Bernstein's Rasgon observed that AMD's two anchor GPU customers are expected to ramp into year-end, and suggested those volumes may not yet be fully incorporated into Street models.

At the same time, Rasgon acknowledged a range of risks tied to the GPU story, listing uncertainties around the Helios GPU ramp, customer traction, supply constraints, second-half PC demand and the broader sustainability of AI-driven growth. Despite these caveats, Rasgon concluded that the earnings power revealed in the quarter was convincing enough to support a more positive stance on the stock, adding that the shares "probably go up from here even after the run."


Market and sector implications

The results and subsequent analyst upgrades underscore the role of datacenter demand and emergent agentic AI workloads in reshaping revenue outlooks for chipmakers. As investment firms reposition their recommendations, the semiconductor and data center equipment sectors may see follow-through moves tied to the revised expectations for server CPUs and datacenter GPUs.

The equity reaction to AMD's quarter demonstrates the sensitivity of technology stocks to a combination of near-term beat-and-raise results and long-term addressable market revisions driven by AI trends.


Summary

AMD exceeded first-quarter revenue and EPS estimates, driven by a 57% year-over-year rise in datacenter revenue.
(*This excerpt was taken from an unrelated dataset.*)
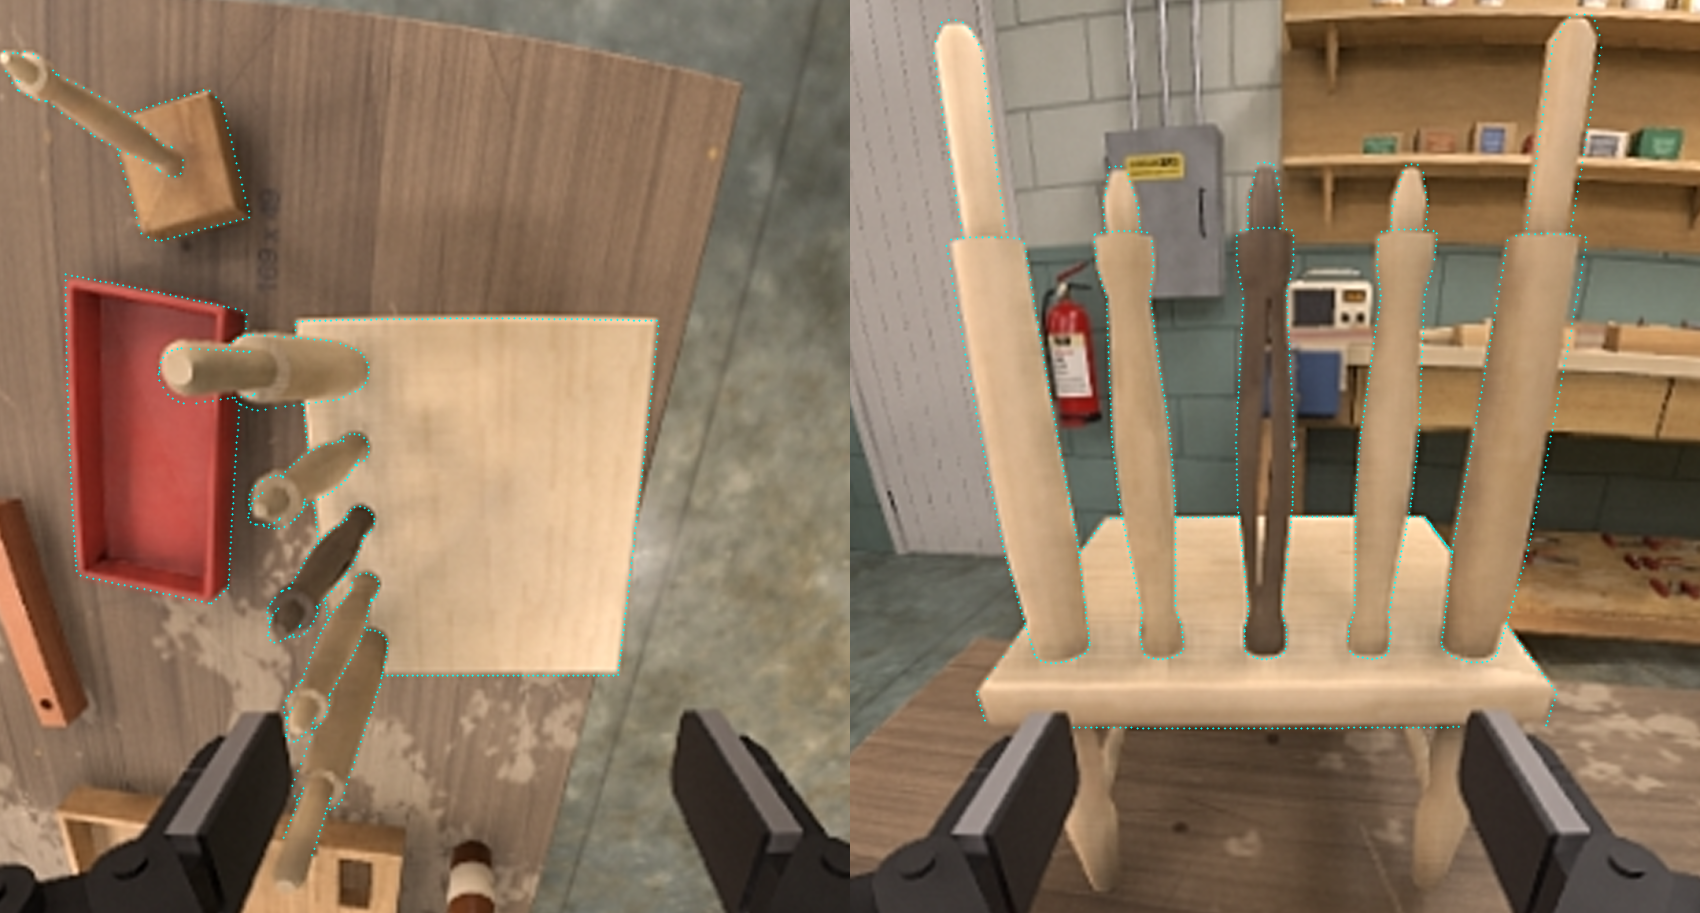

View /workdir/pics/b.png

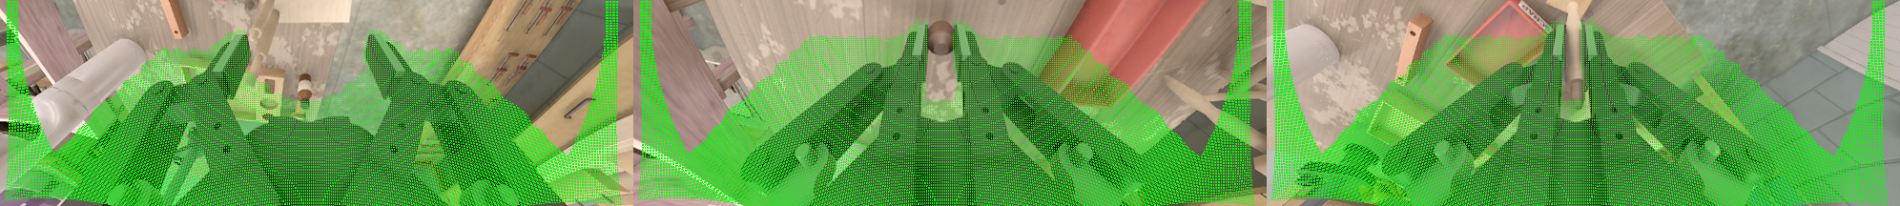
Management guided Q2 revenue well above market expectations and projected strong server CPU growth. In response, Goldman Sachs and Bernstein upgraded the stock and raised price targets, emphasizing agentic AI adoption and GPU deployments as principal catalysts while also noting execution and demand risks.

Risks

  • Uncertainties around the Helios GPU ramp, including customer traction and supply, pose execution risk for AMD’s GPU-based growth thesis - relevant to GPU suppliers and cloud/data center customers.
  • Potential softness in second-half PC demand could weigh on overall semiconductor revenue if consumer hardware spending falters - impacting PC OEMs and parts suppliers.
  • Questions remain about the sustainability of AI-driven revenue growth over time, creating demand risk for datacenter-focused products if AI adoption does not progress as anticipated - affecting datacenter operators and semiconductor capital allocation.